L’immunothérapie par inhibiteurs de points de contrôle immunitaires (ICI), qui a révolutionné le traitement de nombreux types de cancer, est envisagée comme traitement parallèle à une intervention chirurgicale, afin de limiter la récidive du CHC. Mais la fenêtre de traitement optimale est encore débattue. Est-il plus profitable d’administrer les ICI avant (comme néoadjuvant) ou après (comme adjuvant) une hépatectomie?
L’étude publiée dans le journal «Hepatology» a pu démontrer que l’efficacité du traitement par ICI était perdu lorsque celui-ci était administré après chirurgie. Cette perte d’efficacité est corrélée à une infiltration réduite dans la tumeur des lymphocytes T cytotoxiques, acteurs principaux dans l’immunité anti-tumorale, mais également à un niveau d’activation réduite de ces cellules.
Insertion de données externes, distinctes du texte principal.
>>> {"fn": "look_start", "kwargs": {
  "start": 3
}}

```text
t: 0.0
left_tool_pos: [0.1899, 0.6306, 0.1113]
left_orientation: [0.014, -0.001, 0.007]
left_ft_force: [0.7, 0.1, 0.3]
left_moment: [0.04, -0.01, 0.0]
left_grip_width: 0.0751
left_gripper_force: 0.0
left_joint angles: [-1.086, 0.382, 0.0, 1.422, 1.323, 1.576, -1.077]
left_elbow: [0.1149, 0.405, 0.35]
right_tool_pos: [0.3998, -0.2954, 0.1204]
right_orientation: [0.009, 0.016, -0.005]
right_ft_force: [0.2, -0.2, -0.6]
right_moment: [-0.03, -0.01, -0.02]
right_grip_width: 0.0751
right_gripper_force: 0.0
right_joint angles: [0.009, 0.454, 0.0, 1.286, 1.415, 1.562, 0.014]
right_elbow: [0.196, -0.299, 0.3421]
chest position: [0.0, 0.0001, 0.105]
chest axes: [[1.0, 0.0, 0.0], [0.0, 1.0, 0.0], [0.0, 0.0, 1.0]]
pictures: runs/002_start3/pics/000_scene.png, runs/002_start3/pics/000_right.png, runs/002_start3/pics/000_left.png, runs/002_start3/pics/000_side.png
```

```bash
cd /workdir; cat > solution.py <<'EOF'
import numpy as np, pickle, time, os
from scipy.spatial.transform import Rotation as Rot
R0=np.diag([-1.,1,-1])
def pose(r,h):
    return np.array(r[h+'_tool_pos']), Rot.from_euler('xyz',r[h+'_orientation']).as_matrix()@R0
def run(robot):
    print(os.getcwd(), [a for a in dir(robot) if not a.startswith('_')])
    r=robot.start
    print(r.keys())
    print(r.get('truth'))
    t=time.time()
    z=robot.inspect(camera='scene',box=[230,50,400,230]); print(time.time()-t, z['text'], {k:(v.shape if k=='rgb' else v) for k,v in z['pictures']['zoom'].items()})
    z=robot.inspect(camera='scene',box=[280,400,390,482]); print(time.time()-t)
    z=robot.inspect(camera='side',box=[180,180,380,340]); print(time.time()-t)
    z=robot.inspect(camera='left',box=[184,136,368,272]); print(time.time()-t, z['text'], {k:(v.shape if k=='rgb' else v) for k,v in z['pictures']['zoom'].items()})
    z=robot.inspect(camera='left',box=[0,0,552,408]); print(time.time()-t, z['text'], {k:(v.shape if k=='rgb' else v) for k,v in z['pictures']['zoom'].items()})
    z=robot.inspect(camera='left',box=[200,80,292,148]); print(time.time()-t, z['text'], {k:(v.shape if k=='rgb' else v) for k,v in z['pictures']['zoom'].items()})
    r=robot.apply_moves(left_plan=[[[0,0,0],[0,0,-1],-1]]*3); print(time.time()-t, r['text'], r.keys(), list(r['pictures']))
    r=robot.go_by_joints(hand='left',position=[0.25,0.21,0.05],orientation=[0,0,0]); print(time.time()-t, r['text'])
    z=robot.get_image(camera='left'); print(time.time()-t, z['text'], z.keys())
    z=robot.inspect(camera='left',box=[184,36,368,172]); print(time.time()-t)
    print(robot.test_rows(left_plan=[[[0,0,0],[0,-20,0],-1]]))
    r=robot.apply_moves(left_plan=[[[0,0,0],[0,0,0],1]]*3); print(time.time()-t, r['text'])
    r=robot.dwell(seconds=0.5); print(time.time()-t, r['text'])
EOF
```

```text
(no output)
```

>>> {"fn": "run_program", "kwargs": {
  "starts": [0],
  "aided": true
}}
En revanche, le traitement par ICI préalable à la chirurgie a considérablement réduit la charge tumorale, amélioré l'infiltration des cellules immunitaires et augmenté l'expression des marqueurs d'activation clés des cellules T cytotoxiques. De plus, ce traitement néoadjuvant a significativement réduit les taux de récidive et amélioré la survie, ce qui n'a pas été obtenu avec le traitement adjuvant.
Cette perte d’efficacité du traitement adjuvant est liée à plusieurs facteurs, parmi lesquels l’inflammation liée à la chirurgie, qui en attirant des types cellulaires immuns non spécifiques à l’immunité anti-tumorale peut induire un phénomène d’immunosuppression.
Ces travaux contribuent à une meilleure compréhension des stratégies d'immunothérapie péri-opératoire et fournit des orientations pour l’application clinique des immunothérapies dans le CHC dans l’optique de diminuer les récidives.